Hood nickte und sah sich in dem Raum um. »Gibt's hier vielleicht so was wie 'ne Heizung, Mrs. Coghill?«
»Ich kann Ihnen einen Heizlüfter aus dem Haus holen.«
»Zeigen Sie mir bloß, wo das Ding ist«, sagte Hood. »Ich hol es dann schon selbst.«
»Ich könnte mir vorstellen, dass Sie gegen eine Tasse Tee jetzt nichts mehr einzuwenden hätten«, sagte Mrs. Coghill, die offenbar über die Gesellschaft der beiden erfreut war.

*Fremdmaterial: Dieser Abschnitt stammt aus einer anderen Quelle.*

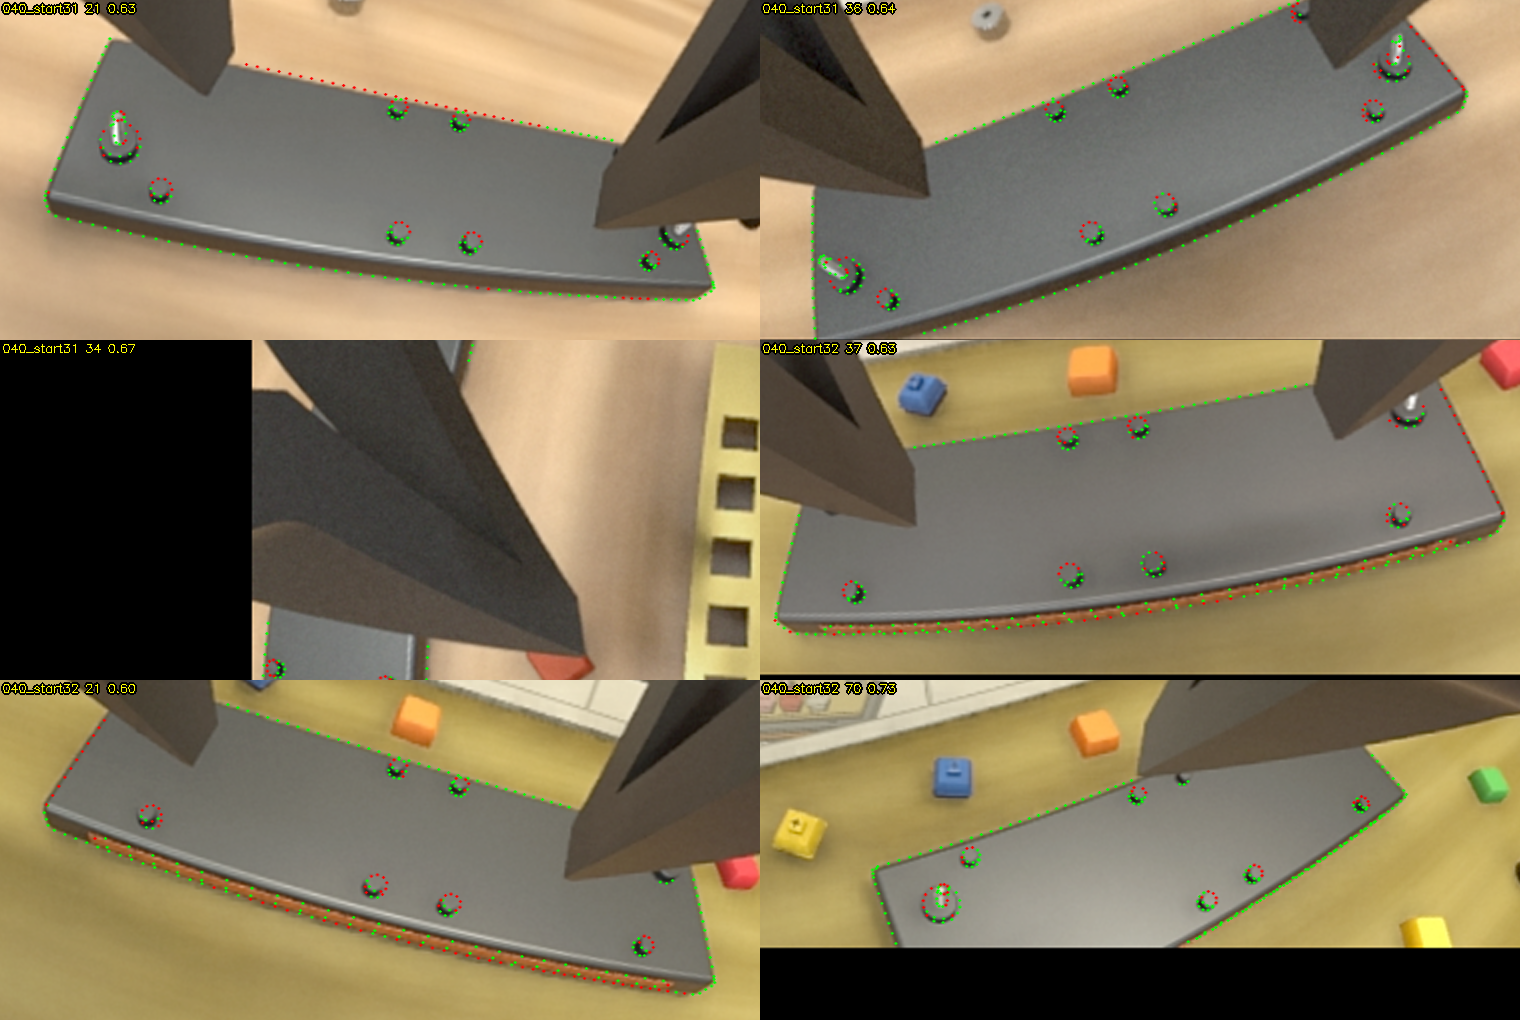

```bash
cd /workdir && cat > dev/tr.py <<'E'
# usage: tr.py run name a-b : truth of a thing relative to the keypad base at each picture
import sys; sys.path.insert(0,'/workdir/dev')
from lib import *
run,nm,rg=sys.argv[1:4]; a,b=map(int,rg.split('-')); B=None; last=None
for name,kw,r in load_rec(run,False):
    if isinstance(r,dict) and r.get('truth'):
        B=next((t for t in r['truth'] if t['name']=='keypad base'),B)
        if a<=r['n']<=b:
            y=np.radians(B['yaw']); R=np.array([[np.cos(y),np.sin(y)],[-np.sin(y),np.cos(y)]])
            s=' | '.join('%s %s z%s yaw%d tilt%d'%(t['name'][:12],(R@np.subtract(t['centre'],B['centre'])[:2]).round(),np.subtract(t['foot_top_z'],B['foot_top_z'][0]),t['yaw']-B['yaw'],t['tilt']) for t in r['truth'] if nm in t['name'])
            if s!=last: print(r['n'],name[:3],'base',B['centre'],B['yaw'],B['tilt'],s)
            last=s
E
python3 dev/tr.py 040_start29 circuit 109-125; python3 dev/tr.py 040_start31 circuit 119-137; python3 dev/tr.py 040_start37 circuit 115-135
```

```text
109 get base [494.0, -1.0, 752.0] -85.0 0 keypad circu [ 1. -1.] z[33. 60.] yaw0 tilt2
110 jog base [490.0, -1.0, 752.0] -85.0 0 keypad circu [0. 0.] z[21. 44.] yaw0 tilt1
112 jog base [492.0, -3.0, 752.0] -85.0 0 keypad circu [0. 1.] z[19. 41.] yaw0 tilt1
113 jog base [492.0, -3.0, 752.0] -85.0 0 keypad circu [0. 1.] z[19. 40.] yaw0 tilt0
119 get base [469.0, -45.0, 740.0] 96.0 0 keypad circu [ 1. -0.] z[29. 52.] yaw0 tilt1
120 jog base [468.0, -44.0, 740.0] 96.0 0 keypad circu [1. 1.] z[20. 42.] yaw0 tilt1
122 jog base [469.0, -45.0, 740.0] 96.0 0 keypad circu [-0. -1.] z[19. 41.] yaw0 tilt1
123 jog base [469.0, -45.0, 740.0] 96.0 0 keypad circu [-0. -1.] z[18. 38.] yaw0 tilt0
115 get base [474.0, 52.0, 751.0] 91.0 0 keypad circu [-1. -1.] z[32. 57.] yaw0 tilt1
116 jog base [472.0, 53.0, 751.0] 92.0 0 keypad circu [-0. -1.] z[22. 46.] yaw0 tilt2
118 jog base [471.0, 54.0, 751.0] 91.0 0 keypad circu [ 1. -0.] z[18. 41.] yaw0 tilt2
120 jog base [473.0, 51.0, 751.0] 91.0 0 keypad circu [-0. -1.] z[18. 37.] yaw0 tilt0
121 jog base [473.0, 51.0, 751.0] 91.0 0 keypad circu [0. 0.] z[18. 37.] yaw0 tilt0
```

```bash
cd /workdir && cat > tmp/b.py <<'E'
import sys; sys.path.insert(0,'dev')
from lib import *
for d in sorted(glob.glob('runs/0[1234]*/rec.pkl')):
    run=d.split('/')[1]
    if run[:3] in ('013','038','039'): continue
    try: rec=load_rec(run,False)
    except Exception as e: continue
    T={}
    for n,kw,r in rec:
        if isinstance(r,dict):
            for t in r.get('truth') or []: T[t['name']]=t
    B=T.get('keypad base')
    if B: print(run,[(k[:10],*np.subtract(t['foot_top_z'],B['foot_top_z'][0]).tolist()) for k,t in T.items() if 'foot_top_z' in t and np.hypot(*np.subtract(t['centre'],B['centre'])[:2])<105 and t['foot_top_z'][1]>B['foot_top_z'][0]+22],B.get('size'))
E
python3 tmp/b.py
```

Siobhan Clarke hatte die Habseligkeiten des »Supertramps« vor sich auf dem Schreibtisch ausgebreitet: den Inhalt seiner Plastiktüte, sein Bausparkassenbuch, die Aktentasche (die ihr letzter Besitzer nur widerstrebend herausgerückt hatte) und die Fotografien. Außerdem lagen dort noch ein paar Briefe Geistesgestörter und schriftliche Mitteilungen über Anrufe, die sie erhalten hatten, darunter drei von Gerald Sithing.
Den Namen »Supertramp« hatte eines der Boulevardblätter kreiert. Inzwischen hatten die Revolverblätter aber auch die Sex-auf-den-Kirchenstufen-Geschichte ausgegraben und sogar ein Archivfoto von Dezzi aufgegabelt. Siobhan wusste, dass die Geier schon unterwegs waren, um Dezzi weitere schmierige Details zu entlocken. Möglich, dass Dezzi ihnen sogar von der Aktentasche erzählen würde. Scheckbuchjournalismus im strikten Sinne kam in diesem Fall allerdings nicht in Frage – nicht solange Dezzi kein eigenes Konto hatte. Also blieb wahrscheinlich nur eine Alternative: Bargeldjournalismus. Möglicherweise hatten die Reporter auch schon mit Rachel Drew gesprochen. Auch sie würde einen Scheck gewiss nicht ablehnen. Noch ein paar Schmankerl für die verehrte Leserschaft und Futter für die Durchgeknallten und die Geldgeilen.
So lange die Medien über den Fall berichteten, musste sie jedenfalls mit immer neuen Briefen und Anrufen rechnen.
Sie erhob sich von ihrem Schreibtisch und streckte sich, bis ihre Wirbel knackten. Es war schon nach sechs, und die Kollegen waren längst nach Hause gegangen. Man hatte sie in ein anderes Zimmer verfrachtet – der Grieve-Mord hatte natürlich Priorität –, und ihr Schreibtisch stand jetzt in einem langen schmalen Schlauch in der hintersten Ecke. Das nächste Fenster war etliche Meter entfernt. Dabei konnte sie noch von Glück sagen: Hood und Wylie hatte es noch schlimmer erwischt. Die Bude, in der sie augenblicklich hausten, hatte nämlich nicht einmal ein Fenster. Erst vor ein paar Stunden hatte der Hauptkommissar mit ihr gesprochen. Das Ergebnis: Ihr blieben nur noch wenige Tage Zeit. Sollte es ihr bis dahin nicht gelingen, den Supertramp zu identifizieren, dann war Schluss. Unter diesen Umständen würde die öffentliche Hand das Geld einschieben und Mackies Selbstmord mitsamt der ganzen Vorgeschichte blieb ungeklärt.